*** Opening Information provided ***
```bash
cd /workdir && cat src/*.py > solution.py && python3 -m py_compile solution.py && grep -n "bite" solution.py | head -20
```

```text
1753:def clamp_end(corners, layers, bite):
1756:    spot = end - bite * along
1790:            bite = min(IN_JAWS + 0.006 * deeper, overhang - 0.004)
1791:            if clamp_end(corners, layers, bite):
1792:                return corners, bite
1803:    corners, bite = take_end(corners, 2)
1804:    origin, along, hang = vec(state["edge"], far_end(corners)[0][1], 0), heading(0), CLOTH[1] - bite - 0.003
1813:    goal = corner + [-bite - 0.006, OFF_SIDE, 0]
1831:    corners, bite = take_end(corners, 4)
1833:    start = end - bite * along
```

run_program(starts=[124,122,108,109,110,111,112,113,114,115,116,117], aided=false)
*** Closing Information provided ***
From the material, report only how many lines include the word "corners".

6